Tuesday, April 05, 2005

The Academic Bias Towards Facts

Paul Krugman takes on the issue of liberal bias in academia. I have written about this here, and I still think that post takes into account everything that it really needs to include. Self-selectivity, as Krugman acknowledges, is a key factor. As I argued (in agreement with Juan Cole), the point is that
universities tend to attract and maintain liberal candidates for their positions because the alternatives in the market economy, in conservative (and wealthy) think tanks, or in the officer corps of the military are not available to them for the most part. That is to say, liberal intellectuals with the skills to succeed in corporate business, right-wing non-governmental organizations, or the upper echelons of the military are in effect pushed out of those professions by the prevailing attitude and mores adopted by them. Conversely, conservative intellectuals are pulled by the lucrative offers of those very same institutions.
Krugman adds a piece to the puzzle.
In its April Fools' Day issue, Scientific American published a spoof editorial in which it apologized for endorsing the theory of evolution just because it's "the unifying concept for all of biology and one of the greatest scientific ideas of all time," saying that "as editors, we had no business being persuaded by mountains of evidence." And it conceded that it had succumbed "to the easy mistake of thinking that scientists understand their fields better than, say, U.S. senators or best-selling novelists do."

The editorial was titled "O.K., We Give Up." But it could just as well have been called "Why So Few Scientists Are Republicans These Days." Thirty years ago, attacks on science came mostly from the left; these days, they come overwhelmingly from the right, and have the backing of leading Republicans.

Scientific American may think that evolution is supported by mountains of evidence, but President Bush declares that "the jury is still out." Senator James Inhofe dismisses the vast body of research supporting the scientific consensus on climate change as a "gigantic hoax."
This has to do with what readers of this blog will be familiar with as the War on Facts.
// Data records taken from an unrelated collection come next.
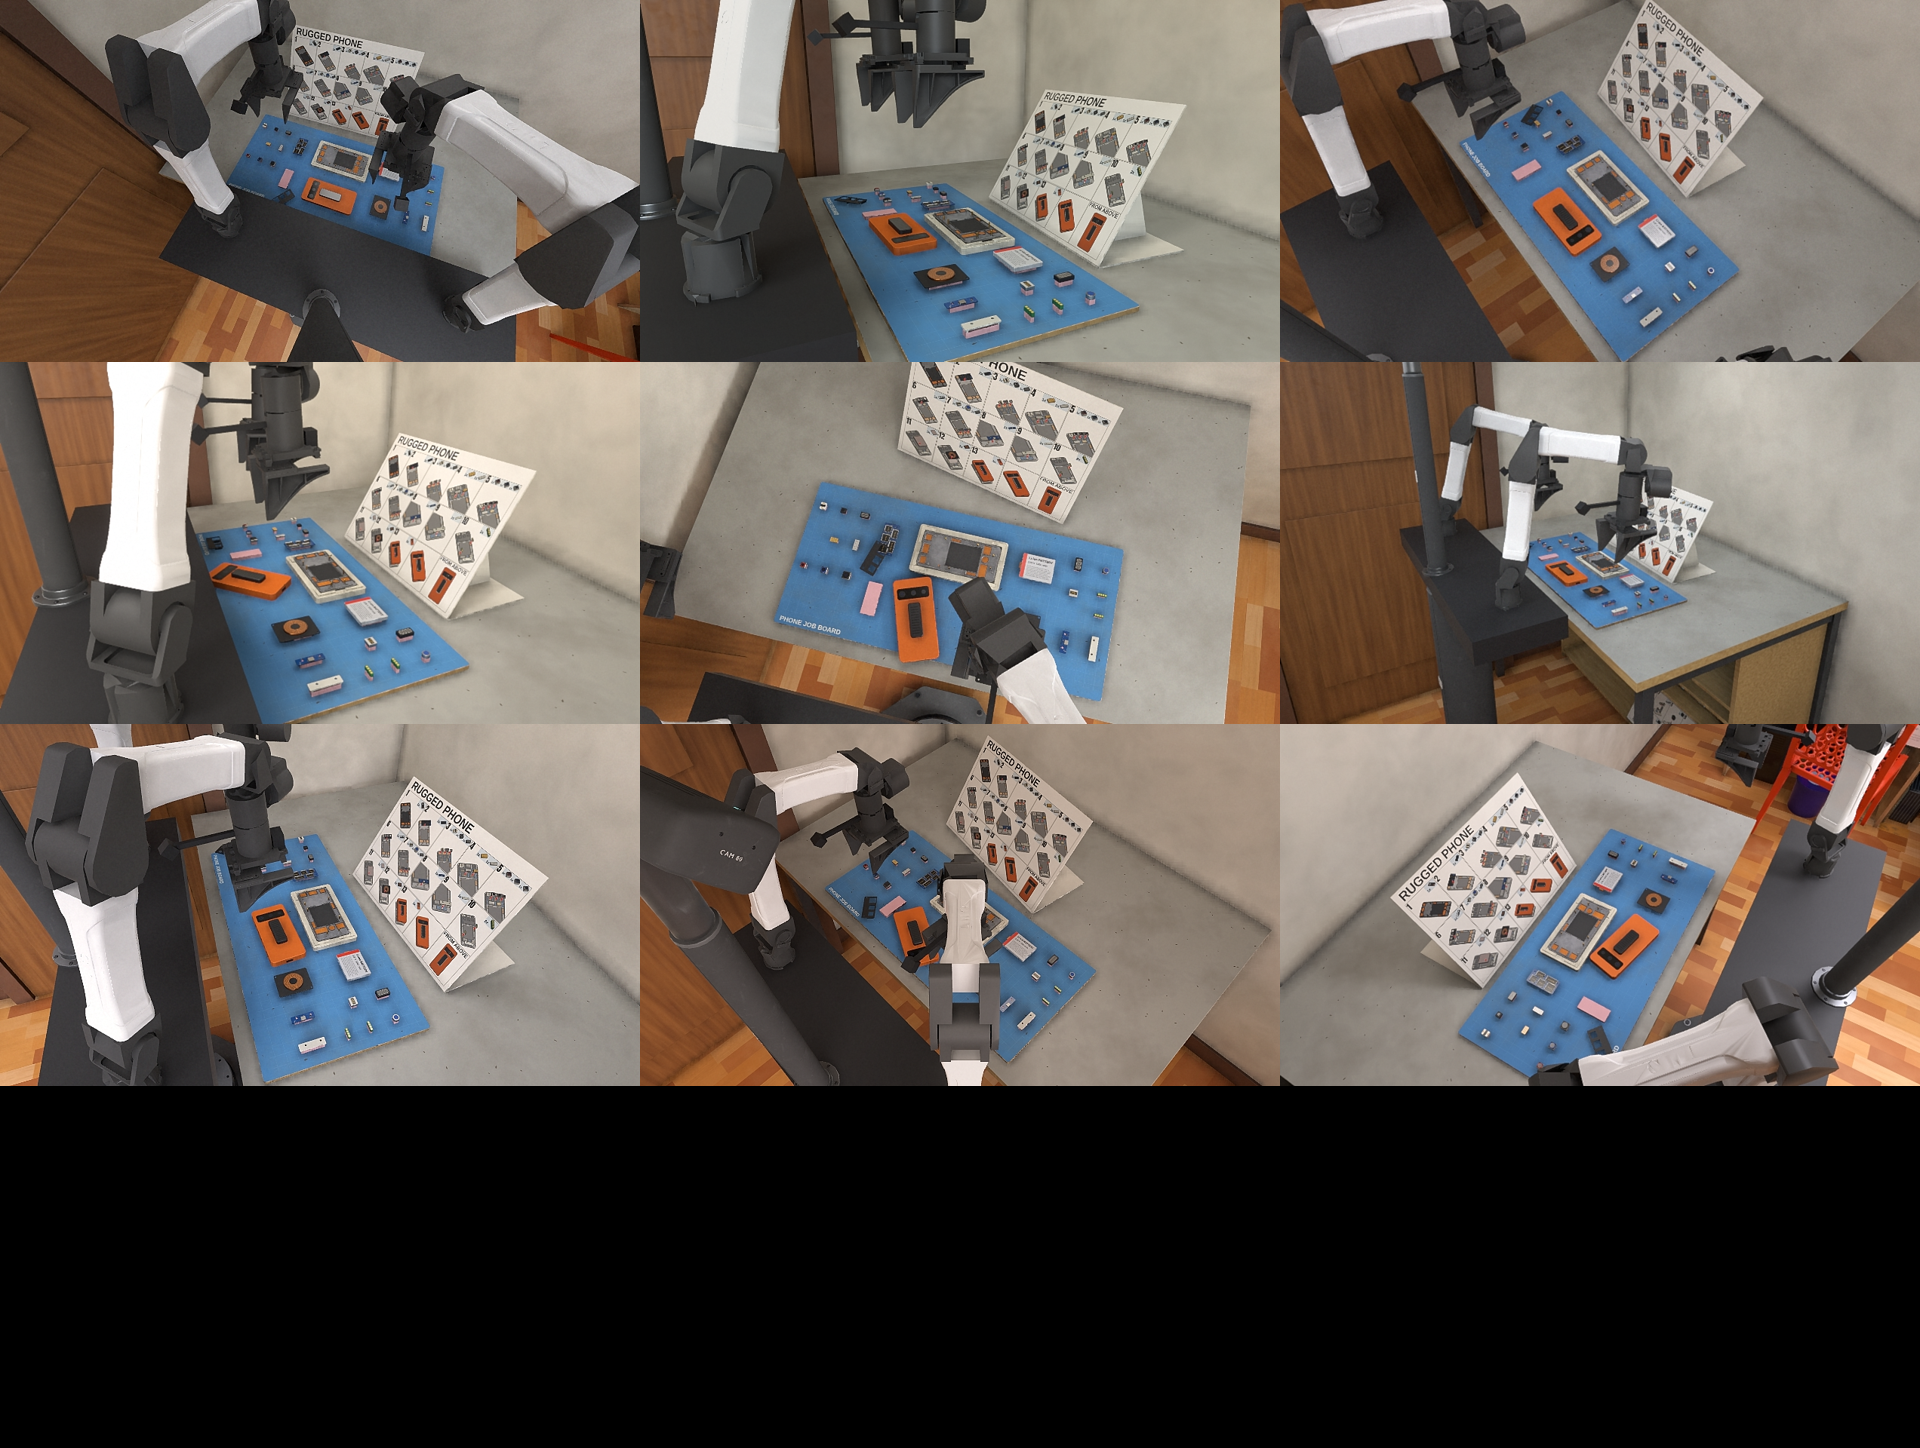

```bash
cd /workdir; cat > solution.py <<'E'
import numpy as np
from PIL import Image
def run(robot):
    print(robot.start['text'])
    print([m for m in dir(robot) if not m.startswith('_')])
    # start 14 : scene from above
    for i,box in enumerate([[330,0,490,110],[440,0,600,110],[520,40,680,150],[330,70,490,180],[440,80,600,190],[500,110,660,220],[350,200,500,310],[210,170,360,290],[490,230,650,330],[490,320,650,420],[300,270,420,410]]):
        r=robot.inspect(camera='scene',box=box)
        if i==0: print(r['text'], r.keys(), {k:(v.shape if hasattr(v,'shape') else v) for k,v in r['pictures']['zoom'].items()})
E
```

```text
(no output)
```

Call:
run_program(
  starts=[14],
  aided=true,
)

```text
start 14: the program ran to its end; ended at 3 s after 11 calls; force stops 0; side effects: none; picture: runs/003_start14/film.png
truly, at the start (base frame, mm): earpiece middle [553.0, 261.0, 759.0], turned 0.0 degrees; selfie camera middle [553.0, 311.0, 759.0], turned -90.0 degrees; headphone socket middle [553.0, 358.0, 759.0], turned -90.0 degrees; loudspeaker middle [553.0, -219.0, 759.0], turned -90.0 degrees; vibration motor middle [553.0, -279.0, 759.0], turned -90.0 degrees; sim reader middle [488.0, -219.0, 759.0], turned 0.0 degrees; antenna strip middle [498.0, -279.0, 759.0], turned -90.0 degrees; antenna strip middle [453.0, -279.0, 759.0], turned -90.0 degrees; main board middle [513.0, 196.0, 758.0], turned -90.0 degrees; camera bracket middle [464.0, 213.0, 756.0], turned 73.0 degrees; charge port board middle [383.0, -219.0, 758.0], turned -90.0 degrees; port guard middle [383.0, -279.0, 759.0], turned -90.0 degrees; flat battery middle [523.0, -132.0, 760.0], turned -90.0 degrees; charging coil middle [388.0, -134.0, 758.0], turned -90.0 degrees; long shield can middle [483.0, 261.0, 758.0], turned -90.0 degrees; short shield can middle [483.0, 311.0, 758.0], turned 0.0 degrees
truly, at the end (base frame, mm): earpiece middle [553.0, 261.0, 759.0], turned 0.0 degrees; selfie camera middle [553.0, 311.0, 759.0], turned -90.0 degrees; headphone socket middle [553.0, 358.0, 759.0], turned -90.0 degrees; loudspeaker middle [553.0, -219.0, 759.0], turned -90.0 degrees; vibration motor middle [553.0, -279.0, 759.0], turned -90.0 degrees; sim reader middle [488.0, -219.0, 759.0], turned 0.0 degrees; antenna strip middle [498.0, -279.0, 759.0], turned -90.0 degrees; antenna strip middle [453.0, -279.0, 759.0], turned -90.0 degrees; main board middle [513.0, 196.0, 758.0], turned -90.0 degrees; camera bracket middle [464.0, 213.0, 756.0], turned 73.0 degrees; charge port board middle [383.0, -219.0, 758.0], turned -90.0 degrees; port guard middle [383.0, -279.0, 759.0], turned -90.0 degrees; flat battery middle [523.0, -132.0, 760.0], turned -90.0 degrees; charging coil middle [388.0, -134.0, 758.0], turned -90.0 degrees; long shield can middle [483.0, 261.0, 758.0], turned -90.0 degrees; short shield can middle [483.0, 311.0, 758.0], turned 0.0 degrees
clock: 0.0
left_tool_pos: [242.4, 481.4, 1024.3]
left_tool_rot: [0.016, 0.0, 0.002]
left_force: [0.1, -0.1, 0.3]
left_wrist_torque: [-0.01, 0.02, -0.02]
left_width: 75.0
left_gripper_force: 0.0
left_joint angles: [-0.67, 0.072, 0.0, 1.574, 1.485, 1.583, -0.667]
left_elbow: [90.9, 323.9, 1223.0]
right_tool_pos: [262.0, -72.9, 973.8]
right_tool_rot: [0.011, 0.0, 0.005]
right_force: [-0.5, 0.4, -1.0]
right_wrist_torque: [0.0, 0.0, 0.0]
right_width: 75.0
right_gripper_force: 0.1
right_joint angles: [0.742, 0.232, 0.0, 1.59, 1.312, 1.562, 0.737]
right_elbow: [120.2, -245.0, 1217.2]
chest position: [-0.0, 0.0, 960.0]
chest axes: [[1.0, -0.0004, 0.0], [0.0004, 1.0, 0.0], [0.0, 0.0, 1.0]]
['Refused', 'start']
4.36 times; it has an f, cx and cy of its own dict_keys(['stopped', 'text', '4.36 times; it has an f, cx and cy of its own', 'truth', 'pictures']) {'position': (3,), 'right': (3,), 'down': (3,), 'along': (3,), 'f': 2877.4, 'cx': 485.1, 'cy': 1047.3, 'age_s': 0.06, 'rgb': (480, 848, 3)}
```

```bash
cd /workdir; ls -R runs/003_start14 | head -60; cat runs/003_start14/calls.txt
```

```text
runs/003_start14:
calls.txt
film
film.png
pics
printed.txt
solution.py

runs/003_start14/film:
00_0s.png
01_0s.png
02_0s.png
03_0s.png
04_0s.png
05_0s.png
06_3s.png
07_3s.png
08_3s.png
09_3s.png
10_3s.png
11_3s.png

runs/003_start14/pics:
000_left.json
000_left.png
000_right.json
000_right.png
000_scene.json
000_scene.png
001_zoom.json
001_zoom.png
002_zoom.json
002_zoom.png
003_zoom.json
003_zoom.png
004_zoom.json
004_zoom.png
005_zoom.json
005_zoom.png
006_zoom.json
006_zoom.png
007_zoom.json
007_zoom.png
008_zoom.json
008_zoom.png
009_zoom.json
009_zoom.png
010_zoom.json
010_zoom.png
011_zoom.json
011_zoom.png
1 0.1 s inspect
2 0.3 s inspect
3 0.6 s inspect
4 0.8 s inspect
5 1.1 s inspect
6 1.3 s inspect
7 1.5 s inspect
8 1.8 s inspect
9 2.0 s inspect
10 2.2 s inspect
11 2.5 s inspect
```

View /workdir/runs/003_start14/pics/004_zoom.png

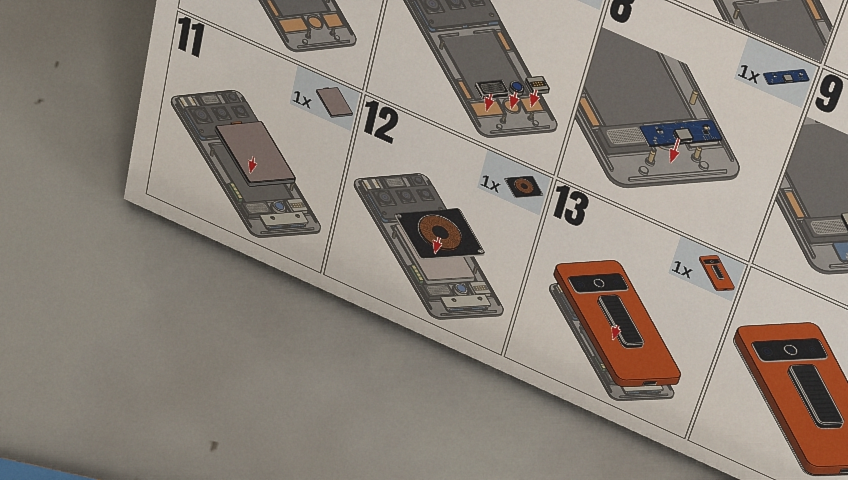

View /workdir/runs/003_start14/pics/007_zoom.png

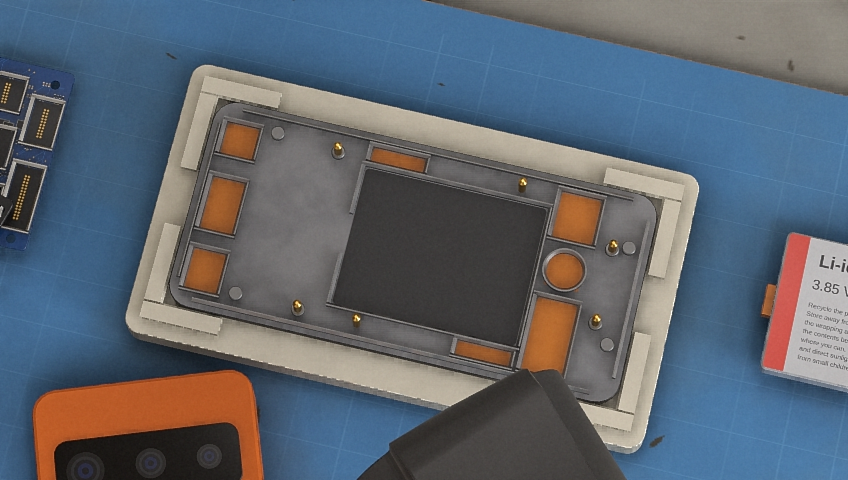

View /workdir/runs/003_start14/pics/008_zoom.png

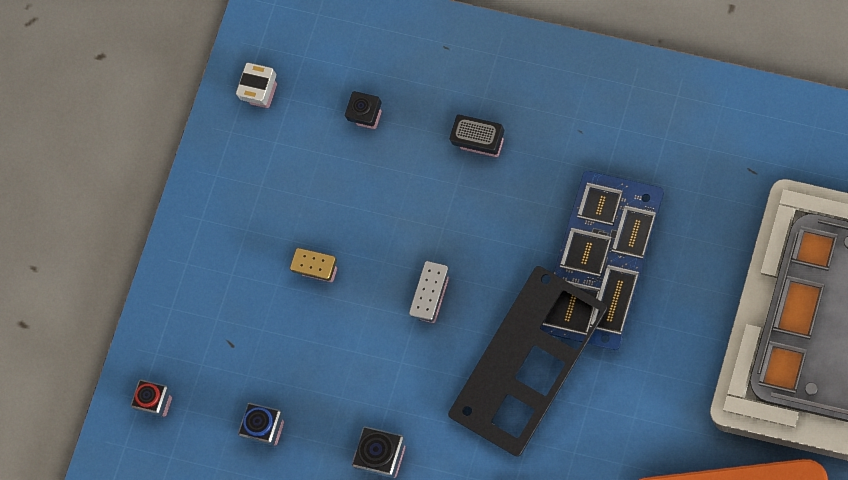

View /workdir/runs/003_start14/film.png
I am reminded of a segment from the Daily Show on this theme:
Corddry: How does one report the facts in an unbiased way when the facts themselves are biased?

Stewart: I'm sorry, Rob, did you say the facts are biased?

Corddry: That's right, Jon. From the names of our fallen soldiers to the gradual withdrawal of our allies to the growing insurgency, it's become all too clear that facts in Iraq have an anti-Bush agenda.
It is no surprise that academics--that is, those who respect science and value objective research as a method of deriving truth--should be alienated from the political party that has openly declared a war on facts.